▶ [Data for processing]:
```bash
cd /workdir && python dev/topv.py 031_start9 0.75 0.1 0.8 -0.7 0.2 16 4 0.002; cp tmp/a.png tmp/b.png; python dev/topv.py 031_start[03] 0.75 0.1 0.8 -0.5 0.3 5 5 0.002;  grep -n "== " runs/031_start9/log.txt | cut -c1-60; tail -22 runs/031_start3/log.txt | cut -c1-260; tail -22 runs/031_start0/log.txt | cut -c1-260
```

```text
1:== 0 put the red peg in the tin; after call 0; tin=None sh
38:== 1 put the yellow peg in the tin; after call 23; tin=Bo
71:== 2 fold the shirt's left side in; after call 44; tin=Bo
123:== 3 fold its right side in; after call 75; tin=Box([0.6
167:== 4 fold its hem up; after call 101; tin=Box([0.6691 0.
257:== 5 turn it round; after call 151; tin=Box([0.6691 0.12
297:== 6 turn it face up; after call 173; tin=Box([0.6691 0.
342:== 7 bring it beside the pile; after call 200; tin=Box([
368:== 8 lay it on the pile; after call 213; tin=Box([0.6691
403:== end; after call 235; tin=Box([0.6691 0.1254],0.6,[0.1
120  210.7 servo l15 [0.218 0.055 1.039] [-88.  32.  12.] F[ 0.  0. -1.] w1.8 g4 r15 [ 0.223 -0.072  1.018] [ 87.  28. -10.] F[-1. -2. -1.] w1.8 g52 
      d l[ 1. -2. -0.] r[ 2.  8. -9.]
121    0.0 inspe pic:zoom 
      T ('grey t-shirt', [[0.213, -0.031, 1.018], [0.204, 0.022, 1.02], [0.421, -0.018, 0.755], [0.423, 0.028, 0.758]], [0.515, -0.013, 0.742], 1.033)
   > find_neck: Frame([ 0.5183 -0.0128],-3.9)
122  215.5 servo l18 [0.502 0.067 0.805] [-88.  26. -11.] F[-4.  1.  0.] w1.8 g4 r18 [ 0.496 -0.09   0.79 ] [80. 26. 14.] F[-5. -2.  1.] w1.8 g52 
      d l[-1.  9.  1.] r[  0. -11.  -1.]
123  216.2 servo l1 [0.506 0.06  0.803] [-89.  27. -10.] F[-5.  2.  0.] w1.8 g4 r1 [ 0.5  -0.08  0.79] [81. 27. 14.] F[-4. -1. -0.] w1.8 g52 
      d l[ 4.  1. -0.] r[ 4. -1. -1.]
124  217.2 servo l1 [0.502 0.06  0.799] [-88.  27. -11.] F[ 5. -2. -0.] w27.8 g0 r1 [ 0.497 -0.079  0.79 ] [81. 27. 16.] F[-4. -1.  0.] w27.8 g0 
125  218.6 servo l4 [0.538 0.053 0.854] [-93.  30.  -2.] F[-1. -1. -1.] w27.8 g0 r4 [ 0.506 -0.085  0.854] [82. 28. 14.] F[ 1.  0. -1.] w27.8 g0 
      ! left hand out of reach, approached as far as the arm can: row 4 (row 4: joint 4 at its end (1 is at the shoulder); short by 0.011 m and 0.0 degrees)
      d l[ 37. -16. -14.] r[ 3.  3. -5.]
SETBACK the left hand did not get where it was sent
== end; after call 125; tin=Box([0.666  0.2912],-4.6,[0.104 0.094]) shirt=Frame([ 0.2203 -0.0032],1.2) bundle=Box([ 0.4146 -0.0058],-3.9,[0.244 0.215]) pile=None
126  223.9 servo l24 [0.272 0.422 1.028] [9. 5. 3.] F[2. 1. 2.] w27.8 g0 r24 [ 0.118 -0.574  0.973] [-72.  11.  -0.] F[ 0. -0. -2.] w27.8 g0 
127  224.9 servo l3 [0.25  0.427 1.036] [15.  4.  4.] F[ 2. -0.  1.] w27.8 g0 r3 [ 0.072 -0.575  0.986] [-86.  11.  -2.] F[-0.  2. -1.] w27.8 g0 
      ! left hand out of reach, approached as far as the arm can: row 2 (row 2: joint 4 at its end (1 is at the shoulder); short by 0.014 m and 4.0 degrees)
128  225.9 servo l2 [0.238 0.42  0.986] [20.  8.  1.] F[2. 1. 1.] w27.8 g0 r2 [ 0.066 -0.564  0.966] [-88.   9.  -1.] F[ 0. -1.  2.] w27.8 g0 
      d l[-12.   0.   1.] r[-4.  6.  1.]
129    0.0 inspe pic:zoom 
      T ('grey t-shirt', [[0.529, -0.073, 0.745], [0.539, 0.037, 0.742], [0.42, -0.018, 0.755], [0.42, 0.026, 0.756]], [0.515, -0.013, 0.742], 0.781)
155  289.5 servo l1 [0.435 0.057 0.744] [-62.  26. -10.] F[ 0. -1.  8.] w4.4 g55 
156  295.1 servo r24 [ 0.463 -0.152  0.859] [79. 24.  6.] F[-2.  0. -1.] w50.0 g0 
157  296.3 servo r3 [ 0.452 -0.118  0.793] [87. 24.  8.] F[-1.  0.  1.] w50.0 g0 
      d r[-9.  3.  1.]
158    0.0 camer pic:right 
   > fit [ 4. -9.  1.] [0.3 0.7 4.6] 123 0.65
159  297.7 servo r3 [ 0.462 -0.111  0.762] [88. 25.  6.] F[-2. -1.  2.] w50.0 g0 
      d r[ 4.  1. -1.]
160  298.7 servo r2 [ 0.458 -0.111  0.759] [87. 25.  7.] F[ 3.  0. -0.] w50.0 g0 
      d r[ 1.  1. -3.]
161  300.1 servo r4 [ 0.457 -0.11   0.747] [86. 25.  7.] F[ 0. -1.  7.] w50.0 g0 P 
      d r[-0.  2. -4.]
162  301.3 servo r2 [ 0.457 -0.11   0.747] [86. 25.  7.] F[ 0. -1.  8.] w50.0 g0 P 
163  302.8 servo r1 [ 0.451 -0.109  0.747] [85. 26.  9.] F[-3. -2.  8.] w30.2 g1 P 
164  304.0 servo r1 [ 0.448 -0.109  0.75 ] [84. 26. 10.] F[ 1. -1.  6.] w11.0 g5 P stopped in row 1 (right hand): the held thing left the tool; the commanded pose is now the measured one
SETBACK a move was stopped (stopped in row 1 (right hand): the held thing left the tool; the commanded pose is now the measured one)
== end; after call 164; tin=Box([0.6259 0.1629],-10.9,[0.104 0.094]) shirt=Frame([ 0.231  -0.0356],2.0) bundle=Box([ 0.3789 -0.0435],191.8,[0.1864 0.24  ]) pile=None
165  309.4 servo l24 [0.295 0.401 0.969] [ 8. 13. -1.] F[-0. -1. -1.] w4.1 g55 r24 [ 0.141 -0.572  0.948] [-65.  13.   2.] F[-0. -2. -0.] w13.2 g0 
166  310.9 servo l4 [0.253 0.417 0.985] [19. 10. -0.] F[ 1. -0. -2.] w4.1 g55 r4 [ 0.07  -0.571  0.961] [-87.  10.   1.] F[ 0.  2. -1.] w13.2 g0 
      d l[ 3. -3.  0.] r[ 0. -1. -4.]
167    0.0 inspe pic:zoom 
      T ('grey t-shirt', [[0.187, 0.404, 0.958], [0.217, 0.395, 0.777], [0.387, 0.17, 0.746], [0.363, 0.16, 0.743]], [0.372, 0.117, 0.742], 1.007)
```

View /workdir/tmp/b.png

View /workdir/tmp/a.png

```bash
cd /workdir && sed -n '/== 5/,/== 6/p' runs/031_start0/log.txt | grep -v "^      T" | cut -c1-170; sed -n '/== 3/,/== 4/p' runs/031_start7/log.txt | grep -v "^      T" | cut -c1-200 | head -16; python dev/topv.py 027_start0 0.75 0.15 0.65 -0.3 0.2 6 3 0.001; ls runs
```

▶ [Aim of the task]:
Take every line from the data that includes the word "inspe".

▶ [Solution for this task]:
121    0.0 inspe pic:zoom 
129    0.0 inspe pic:zoom 
167    0.0 inspe pic:zoom 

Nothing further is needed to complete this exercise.